As Jackie Robinson knew better than anyone, carrying a cross for one's race can be exhausting emotionally. Mitchell was not exempt from such comparisons.

Retiring after 41 years in the Redskins' organization in 2003, Mitchell said, "I have to live with people always talking me as the first black player against all my exploits. I've always been very upset that people always start with it. I don't want to hear that, and yet I have to hear it constantly, and it overshadows everything I've done in the game."

What came to be the Bobby Mitchell legend in his hometown began in the early 1950s, when illegal casino gambling flourished in Hot Springs. Some Spa City visitors then came to play the horses at Oaklawn Park or for services provided on Bathhouse Row, others when dodging a grand jury.

Black athletes of the time became identified with their high schools -- Wilt Chamberlain with Overbrook in Philadelphia, Oscar Robertson at Crispus Attucks in Indianapolis, Bobby Mitchell at Hot Springs Langston. Two decades before Jon Richardson broke the color barrier in Razorback football, Mitchell and his Langston teammates routinely played before larger home crowds than the Hot Springs Trojans. Checking IDs at the admission booth for some Langston games, it is said, might have turned up some people with unsavory reputations.

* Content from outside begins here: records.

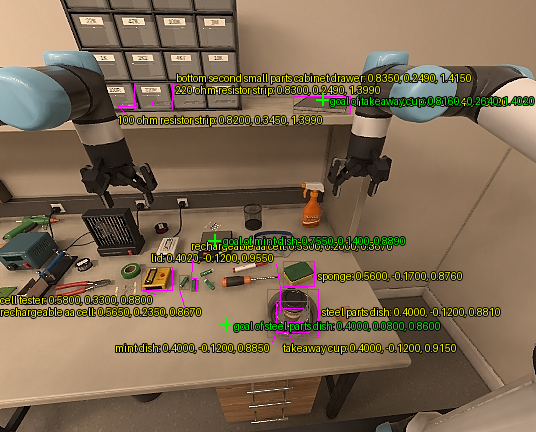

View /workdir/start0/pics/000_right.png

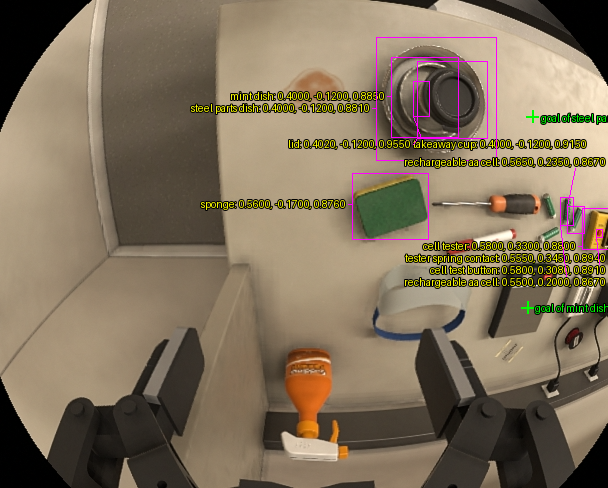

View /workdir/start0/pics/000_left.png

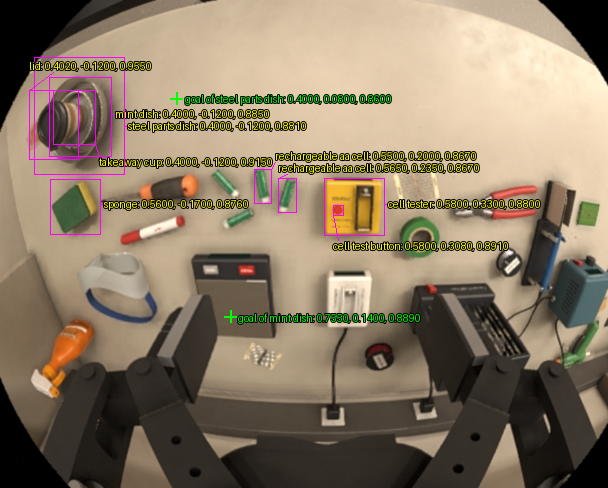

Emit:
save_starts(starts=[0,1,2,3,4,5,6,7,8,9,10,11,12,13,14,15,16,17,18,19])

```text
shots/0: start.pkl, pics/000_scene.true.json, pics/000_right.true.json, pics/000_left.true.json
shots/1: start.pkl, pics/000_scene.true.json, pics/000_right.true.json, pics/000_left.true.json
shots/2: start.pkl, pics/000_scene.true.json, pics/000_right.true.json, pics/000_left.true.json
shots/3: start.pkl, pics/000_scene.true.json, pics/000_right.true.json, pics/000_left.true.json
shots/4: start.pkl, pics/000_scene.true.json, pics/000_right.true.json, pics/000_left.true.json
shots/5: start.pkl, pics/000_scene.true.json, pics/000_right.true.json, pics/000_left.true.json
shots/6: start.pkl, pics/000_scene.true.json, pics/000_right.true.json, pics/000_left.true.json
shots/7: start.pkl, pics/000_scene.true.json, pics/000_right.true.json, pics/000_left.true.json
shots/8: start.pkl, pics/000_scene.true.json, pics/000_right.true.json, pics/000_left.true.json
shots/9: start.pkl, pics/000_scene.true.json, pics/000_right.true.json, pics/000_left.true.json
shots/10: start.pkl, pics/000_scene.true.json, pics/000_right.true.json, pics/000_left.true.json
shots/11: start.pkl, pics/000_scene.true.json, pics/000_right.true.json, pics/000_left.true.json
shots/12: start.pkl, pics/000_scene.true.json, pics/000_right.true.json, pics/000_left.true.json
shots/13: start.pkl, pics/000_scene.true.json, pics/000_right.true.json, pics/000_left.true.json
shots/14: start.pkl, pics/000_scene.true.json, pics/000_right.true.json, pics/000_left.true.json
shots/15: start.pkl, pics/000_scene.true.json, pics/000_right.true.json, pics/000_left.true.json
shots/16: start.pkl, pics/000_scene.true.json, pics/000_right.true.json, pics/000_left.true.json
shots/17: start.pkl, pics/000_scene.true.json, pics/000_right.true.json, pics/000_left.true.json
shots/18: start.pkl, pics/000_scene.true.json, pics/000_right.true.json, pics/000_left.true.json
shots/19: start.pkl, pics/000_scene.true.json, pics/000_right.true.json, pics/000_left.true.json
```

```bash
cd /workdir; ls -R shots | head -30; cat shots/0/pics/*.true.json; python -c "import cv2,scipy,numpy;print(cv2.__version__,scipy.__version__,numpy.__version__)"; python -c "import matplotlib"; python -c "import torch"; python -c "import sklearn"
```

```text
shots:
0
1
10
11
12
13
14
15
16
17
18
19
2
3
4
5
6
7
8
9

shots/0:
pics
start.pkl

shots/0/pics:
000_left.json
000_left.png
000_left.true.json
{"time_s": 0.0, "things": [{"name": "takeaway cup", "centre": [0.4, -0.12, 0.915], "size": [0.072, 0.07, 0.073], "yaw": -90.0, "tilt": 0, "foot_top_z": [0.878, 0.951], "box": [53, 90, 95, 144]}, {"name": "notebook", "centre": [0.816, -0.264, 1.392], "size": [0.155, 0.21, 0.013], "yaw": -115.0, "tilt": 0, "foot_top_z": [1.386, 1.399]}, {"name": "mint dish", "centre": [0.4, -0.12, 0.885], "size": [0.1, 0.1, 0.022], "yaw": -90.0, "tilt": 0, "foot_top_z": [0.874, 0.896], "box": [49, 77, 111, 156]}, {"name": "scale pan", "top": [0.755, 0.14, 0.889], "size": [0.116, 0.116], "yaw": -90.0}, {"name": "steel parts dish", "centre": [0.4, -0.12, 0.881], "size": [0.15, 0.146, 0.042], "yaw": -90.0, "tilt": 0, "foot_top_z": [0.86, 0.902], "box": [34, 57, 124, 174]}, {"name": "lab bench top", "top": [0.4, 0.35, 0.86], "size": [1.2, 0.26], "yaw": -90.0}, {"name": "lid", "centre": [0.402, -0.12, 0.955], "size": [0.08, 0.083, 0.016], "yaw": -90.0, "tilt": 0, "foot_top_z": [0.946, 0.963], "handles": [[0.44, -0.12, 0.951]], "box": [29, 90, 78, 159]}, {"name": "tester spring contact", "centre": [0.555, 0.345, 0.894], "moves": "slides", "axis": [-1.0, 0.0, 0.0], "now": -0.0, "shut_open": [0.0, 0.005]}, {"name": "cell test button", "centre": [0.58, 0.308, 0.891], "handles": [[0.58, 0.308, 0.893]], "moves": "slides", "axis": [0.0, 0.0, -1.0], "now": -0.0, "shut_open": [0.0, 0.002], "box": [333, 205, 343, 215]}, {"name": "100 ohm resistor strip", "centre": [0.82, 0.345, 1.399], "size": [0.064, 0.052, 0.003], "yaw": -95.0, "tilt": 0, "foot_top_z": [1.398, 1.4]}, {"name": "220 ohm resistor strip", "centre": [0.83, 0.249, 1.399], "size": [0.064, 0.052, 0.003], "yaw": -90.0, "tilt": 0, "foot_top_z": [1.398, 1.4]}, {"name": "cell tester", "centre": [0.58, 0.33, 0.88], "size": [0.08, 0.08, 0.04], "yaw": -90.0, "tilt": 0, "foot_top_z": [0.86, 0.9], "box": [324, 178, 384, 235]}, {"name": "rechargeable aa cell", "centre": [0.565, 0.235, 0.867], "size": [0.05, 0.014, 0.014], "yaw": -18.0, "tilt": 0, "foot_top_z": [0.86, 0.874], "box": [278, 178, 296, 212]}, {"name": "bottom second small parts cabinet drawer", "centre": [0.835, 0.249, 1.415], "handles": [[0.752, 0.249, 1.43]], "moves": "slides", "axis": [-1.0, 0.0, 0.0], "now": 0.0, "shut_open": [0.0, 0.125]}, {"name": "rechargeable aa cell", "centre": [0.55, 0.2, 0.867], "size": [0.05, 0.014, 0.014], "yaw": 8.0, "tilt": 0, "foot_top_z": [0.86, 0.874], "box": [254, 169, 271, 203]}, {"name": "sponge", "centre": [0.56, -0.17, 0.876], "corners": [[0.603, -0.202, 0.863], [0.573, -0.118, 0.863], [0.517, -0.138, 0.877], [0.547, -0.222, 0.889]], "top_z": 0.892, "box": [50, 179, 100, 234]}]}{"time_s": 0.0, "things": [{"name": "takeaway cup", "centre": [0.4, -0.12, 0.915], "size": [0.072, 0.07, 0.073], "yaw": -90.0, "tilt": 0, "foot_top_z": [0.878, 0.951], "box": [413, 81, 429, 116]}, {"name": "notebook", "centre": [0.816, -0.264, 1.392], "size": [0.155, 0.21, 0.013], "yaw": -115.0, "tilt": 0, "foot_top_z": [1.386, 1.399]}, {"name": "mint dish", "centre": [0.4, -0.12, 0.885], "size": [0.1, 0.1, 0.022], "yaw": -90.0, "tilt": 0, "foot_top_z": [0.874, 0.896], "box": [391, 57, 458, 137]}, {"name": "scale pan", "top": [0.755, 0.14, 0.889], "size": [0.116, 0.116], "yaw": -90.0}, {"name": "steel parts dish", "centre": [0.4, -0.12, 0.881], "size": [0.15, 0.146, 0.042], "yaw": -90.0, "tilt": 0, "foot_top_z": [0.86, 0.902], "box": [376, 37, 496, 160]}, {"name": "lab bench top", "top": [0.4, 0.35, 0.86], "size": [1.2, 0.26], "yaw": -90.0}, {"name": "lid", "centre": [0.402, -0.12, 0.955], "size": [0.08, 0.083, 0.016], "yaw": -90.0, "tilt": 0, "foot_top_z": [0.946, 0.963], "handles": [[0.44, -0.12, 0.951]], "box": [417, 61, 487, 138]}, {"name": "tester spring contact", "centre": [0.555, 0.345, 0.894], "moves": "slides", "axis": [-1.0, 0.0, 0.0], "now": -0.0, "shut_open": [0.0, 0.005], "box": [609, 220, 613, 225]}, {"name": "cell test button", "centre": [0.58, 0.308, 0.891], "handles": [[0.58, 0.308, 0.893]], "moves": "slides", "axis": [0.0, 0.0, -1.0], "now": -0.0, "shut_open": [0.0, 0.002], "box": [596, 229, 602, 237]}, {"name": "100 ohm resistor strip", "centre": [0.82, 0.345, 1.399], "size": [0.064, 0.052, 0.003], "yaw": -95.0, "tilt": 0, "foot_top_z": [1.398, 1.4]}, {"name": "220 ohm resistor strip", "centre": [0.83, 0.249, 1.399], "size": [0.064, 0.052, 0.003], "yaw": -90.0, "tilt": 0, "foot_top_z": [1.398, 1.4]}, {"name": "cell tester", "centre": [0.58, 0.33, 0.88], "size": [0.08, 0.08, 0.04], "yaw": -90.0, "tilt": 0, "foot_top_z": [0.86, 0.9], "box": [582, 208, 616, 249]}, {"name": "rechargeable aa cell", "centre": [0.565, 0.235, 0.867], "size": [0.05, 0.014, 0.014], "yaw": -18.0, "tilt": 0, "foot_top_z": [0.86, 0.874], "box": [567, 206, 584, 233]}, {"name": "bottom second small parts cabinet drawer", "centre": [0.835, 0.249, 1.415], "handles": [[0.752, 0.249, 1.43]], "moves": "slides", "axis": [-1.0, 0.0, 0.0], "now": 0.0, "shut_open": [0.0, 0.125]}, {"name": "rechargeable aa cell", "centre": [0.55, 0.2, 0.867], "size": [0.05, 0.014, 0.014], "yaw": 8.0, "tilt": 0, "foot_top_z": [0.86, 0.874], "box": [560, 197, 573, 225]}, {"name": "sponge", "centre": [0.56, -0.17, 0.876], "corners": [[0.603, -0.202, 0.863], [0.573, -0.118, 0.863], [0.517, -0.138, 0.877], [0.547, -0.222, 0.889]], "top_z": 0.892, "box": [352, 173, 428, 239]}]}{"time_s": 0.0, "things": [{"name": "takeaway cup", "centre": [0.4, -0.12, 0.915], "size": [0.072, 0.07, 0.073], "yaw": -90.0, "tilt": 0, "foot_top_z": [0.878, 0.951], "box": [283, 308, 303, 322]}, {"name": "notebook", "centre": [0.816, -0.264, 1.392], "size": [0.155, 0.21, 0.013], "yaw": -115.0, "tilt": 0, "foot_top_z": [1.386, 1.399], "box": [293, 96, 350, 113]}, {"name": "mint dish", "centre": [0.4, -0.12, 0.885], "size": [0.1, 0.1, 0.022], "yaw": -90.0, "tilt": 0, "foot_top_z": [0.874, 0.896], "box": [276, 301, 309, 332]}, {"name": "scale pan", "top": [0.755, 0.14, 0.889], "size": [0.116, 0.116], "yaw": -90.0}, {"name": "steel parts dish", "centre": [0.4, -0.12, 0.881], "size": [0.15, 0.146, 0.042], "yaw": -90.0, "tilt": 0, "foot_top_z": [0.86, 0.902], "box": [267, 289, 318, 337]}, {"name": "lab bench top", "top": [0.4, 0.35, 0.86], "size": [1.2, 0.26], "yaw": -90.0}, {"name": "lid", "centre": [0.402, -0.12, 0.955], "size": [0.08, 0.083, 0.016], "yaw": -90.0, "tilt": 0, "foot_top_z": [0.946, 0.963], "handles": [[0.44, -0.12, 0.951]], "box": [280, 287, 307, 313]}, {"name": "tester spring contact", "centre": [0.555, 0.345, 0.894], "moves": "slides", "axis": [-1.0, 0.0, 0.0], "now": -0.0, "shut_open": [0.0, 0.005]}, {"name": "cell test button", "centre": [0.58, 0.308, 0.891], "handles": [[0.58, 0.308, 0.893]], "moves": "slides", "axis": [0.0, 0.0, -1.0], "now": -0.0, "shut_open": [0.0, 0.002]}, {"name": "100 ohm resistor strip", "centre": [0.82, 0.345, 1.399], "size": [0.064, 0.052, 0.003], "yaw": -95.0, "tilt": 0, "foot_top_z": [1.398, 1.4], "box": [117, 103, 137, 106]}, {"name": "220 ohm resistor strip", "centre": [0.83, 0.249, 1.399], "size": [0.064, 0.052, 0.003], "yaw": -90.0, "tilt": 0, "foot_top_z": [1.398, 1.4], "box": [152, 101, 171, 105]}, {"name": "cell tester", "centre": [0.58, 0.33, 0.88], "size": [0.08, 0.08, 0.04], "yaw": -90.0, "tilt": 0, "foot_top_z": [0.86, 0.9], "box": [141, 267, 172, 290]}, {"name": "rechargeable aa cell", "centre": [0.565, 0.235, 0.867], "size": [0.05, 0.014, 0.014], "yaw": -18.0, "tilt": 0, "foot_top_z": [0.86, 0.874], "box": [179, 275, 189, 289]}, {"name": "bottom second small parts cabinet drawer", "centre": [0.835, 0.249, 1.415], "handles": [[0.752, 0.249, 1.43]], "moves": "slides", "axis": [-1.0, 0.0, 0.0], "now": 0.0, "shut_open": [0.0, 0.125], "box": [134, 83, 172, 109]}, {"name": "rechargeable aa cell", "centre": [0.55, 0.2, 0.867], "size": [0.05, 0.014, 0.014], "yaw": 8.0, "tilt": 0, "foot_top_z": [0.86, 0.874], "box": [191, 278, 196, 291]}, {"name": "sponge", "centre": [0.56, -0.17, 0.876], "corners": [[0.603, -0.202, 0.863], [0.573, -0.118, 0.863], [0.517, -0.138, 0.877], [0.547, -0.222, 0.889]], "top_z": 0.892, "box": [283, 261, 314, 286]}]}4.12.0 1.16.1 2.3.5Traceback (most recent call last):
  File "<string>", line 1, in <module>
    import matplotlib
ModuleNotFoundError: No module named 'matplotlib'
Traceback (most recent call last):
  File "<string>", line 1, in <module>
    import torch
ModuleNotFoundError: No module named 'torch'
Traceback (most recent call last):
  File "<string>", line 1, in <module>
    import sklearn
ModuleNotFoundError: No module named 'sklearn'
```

At a school reunion several years ago, a Langston man who later worked at Hot Springs High called by name a notorious Mafia figure who, while in town, heard about Mitchell and wanted to see him play. Moreover, the Langston man said, it was not uncommon for one or two of the team's star players to be treated to a new set of clothes at a store on Central Avenue. This individual did not live to see Mitchell play in the pros, being gunned down in 1957 while relaxing in a barber's chair in Midtown Manhattan.

I had lunch with Mitchell and his wife, Gwen, in 1997 before his induction to the Arkansas Walk of Fame in downtown Hot Springs. He did not deflect any questions about Jim Brown, his most celebrated teammate, but neither did he dish any dirt about Brown, a controversial figure then and now. Decades after they played together in Cleveland, Mitchell mentioned with reverence the name of Brown, who in February turned 84.

"I was fortunate to be in the backfield with the great Jim Brown," Mitchell said in his Hall of Fame speech in 1983. "My first four years therefore was very easy because it was Jim Brown up the middle, Jim Brown to the left, Jim Brown to the right and, occasionally, a pitchout to Bobby Mitchell."

Brown knew better, that nothing ever came easy for the man from Arkansas.

"Bobby was an individual ... thrown into the arena of being a victim for no reason," Brown said in a 2015 episode of Showtime's "60 Minutes Sports." "He had to suffer for being black more than any person I know that played football at the time I played. With that kind of ability, if he were white, everybody on this earth would know who he was."

We met again several years ago when Mitchell came home to receive an honor at Hot Springs High. If you only know of him as No. 49 in some old highlight reels, well and good. On or off the field, Robert Cornelius Mitchell was as good as advertised. We are blessed that he called Hot Springs home.